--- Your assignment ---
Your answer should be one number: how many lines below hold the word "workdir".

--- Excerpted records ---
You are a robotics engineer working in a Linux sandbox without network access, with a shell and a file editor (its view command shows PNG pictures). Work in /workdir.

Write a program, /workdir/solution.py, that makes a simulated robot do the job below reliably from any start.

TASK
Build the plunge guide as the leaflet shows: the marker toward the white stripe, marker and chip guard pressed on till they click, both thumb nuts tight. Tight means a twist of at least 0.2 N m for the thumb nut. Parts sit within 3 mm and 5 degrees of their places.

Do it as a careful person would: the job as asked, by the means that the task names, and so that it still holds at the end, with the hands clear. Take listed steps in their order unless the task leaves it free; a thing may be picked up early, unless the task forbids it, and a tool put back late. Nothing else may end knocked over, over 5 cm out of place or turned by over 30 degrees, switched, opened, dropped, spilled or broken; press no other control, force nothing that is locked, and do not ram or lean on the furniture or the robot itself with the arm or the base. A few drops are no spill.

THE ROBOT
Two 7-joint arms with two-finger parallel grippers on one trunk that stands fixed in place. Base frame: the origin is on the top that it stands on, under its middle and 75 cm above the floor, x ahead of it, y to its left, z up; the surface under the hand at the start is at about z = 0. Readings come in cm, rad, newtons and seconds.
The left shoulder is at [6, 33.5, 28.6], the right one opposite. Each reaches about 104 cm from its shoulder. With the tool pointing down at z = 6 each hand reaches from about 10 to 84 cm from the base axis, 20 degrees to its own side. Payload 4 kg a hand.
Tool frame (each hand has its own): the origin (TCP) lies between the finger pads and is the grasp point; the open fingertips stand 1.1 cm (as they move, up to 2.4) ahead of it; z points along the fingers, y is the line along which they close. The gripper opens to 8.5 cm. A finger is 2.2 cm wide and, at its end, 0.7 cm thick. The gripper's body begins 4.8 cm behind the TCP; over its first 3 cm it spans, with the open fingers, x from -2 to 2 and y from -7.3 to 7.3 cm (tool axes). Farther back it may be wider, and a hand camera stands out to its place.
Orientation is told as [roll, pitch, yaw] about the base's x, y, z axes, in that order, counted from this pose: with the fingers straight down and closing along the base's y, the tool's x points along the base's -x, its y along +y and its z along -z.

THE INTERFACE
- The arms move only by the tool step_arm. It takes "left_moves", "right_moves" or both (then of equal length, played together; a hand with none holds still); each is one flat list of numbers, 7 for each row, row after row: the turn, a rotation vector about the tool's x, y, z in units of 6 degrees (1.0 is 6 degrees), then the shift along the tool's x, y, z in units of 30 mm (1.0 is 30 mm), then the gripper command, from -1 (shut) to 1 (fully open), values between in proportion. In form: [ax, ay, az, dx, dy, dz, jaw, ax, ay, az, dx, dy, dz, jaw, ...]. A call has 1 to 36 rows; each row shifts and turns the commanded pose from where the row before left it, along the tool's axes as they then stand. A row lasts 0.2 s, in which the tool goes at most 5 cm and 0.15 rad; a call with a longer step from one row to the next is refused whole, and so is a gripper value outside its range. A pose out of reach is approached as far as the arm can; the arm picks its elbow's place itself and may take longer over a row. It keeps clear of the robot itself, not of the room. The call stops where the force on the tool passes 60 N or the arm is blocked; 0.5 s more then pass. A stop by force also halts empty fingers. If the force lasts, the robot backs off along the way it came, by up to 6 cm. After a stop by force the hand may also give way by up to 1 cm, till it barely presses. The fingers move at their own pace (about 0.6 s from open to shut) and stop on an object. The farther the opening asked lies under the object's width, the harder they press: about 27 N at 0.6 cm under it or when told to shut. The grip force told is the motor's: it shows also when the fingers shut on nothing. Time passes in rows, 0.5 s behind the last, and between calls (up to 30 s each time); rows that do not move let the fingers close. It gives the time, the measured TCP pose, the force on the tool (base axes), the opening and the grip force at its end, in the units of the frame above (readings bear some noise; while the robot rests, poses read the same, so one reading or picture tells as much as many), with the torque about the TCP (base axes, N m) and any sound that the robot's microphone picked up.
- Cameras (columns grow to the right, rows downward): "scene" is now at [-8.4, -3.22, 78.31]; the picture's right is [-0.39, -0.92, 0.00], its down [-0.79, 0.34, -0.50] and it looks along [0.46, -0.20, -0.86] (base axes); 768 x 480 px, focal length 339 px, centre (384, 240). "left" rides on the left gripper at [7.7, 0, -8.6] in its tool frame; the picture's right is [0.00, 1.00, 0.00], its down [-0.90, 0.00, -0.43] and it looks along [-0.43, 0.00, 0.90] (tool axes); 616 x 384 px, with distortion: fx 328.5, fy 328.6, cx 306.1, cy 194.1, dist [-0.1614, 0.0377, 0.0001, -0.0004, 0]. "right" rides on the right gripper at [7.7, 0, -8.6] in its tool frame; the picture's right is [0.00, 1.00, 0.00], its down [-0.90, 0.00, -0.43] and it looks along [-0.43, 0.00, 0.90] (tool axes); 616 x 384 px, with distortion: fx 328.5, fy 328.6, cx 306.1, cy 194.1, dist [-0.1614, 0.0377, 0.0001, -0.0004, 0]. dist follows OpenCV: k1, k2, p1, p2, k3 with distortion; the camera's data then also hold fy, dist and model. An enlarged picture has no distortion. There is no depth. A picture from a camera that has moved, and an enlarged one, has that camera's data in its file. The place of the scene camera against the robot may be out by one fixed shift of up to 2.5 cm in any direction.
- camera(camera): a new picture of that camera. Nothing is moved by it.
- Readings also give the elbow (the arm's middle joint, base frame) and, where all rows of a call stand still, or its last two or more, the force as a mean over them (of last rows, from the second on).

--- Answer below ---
2